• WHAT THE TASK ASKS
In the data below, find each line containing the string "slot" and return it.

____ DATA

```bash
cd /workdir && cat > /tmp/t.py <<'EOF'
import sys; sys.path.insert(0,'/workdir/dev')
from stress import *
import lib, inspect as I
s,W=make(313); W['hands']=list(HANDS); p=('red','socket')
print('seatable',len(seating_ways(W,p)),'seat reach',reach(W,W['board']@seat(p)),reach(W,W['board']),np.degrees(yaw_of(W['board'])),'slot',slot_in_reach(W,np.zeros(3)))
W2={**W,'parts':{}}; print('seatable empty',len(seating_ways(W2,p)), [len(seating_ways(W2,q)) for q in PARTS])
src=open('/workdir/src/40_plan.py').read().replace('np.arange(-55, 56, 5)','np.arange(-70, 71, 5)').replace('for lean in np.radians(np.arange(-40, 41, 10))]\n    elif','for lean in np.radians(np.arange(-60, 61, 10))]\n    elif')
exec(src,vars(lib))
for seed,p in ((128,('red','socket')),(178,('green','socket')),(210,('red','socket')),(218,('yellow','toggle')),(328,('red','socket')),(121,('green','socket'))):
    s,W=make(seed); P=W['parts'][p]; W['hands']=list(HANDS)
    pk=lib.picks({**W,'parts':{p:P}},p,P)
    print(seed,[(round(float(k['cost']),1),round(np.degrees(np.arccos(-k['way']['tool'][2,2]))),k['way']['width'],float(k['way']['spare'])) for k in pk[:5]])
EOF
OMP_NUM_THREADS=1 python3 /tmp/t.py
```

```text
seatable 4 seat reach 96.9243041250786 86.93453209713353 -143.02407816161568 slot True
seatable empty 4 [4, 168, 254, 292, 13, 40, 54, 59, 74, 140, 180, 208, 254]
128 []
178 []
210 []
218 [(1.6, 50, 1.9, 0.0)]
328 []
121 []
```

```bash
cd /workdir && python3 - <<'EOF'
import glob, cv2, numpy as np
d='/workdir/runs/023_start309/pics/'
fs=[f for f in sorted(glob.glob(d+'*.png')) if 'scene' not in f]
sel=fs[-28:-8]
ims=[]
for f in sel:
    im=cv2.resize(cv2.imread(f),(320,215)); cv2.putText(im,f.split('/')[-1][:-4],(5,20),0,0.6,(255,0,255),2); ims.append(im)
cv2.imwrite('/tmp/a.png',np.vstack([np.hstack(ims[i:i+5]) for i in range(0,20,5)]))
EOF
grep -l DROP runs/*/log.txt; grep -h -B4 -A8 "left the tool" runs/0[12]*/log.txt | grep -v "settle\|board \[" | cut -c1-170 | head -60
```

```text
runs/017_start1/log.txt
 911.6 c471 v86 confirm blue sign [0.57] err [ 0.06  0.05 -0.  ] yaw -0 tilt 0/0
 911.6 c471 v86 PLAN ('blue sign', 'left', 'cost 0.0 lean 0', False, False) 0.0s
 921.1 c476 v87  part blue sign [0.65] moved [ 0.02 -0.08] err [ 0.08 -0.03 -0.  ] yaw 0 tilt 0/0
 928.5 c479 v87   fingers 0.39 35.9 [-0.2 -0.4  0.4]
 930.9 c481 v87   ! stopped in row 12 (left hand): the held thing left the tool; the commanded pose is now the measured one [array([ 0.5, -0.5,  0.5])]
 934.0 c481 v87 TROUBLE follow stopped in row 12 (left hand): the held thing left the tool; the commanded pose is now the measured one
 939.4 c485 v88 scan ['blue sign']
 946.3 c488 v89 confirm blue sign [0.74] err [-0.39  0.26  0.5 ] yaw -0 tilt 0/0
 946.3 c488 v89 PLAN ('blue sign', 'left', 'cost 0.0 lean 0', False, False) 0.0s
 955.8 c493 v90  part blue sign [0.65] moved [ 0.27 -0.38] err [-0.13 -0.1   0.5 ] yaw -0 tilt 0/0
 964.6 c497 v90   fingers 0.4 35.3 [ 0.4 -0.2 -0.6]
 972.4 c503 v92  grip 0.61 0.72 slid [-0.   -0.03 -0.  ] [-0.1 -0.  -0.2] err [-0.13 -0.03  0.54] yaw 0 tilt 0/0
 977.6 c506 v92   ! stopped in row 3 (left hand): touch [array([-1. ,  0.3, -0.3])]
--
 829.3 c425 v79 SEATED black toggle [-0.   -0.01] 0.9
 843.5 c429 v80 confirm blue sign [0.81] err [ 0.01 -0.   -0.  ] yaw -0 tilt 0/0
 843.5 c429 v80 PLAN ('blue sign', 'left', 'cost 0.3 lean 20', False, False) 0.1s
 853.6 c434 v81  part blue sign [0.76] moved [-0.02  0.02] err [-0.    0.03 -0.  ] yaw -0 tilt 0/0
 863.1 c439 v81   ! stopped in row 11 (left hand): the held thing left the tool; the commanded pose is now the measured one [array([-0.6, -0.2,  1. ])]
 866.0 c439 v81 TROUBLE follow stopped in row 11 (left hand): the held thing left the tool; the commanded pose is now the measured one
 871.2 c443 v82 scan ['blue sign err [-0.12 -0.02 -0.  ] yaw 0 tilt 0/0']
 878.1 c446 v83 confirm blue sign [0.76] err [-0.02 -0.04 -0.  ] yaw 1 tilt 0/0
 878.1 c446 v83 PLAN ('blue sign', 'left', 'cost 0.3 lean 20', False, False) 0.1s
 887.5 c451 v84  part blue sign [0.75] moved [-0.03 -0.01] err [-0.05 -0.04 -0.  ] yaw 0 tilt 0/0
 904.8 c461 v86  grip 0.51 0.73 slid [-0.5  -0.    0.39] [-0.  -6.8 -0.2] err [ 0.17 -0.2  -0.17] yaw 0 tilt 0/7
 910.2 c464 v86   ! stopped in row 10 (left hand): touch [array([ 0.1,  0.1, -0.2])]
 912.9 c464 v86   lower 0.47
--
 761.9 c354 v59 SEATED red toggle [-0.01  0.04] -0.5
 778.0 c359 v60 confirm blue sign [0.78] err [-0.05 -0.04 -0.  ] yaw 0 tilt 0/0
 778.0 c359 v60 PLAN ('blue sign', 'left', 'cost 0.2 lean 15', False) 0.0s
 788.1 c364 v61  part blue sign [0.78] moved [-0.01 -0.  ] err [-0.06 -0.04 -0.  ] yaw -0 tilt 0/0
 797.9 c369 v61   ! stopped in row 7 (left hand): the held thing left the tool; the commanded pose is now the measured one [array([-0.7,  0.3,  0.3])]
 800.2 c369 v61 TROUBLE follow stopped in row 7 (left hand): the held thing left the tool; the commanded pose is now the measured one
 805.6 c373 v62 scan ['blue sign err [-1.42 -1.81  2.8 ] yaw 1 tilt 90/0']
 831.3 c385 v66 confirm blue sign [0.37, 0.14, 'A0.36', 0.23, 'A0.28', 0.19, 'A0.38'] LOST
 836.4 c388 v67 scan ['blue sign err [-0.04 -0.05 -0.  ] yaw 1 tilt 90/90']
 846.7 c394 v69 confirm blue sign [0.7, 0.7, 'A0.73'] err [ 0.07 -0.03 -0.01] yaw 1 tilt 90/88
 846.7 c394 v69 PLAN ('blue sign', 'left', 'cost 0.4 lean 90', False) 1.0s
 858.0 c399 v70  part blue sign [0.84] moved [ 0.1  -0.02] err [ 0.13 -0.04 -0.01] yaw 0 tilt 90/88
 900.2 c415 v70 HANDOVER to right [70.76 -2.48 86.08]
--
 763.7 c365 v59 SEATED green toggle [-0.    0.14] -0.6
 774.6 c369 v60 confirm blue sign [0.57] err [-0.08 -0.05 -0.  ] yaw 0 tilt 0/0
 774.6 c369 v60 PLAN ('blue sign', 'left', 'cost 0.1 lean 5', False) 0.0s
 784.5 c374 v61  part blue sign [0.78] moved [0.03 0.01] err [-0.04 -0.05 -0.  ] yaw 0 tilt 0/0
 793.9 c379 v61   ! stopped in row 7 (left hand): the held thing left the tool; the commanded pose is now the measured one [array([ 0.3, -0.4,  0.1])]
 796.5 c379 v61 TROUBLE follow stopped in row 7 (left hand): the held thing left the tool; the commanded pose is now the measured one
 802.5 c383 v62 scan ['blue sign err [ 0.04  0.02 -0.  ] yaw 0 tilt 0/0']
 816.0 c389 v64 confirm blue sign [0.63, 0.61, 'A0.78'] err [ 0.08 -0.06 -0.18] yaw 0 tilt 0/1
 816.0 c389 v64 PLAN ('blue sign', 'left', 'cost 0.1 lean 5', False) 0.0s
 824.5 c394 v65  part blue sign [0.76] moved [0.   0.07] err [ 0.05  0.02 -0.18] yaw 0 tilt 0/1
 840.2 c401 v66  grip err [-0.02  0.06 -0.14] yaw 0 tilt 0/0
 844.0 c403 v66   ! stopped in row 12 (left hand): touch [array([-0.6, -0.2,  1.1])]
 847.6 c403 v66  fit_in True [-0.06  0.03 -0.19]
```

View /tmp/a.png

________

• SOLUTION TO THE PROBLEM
print('seatable',len(seating_ways(W,p)),'seat reach',reach(W,W['board']@seat(p)),reach(W,W['board']),np.degrees(yaw_of(W['board'])),'slot',slot_in_reach(W,np.zeros(3)))
seatable 4 seat reach 96.9243041250786 86.93453209713353 -143.02407816161568 slot True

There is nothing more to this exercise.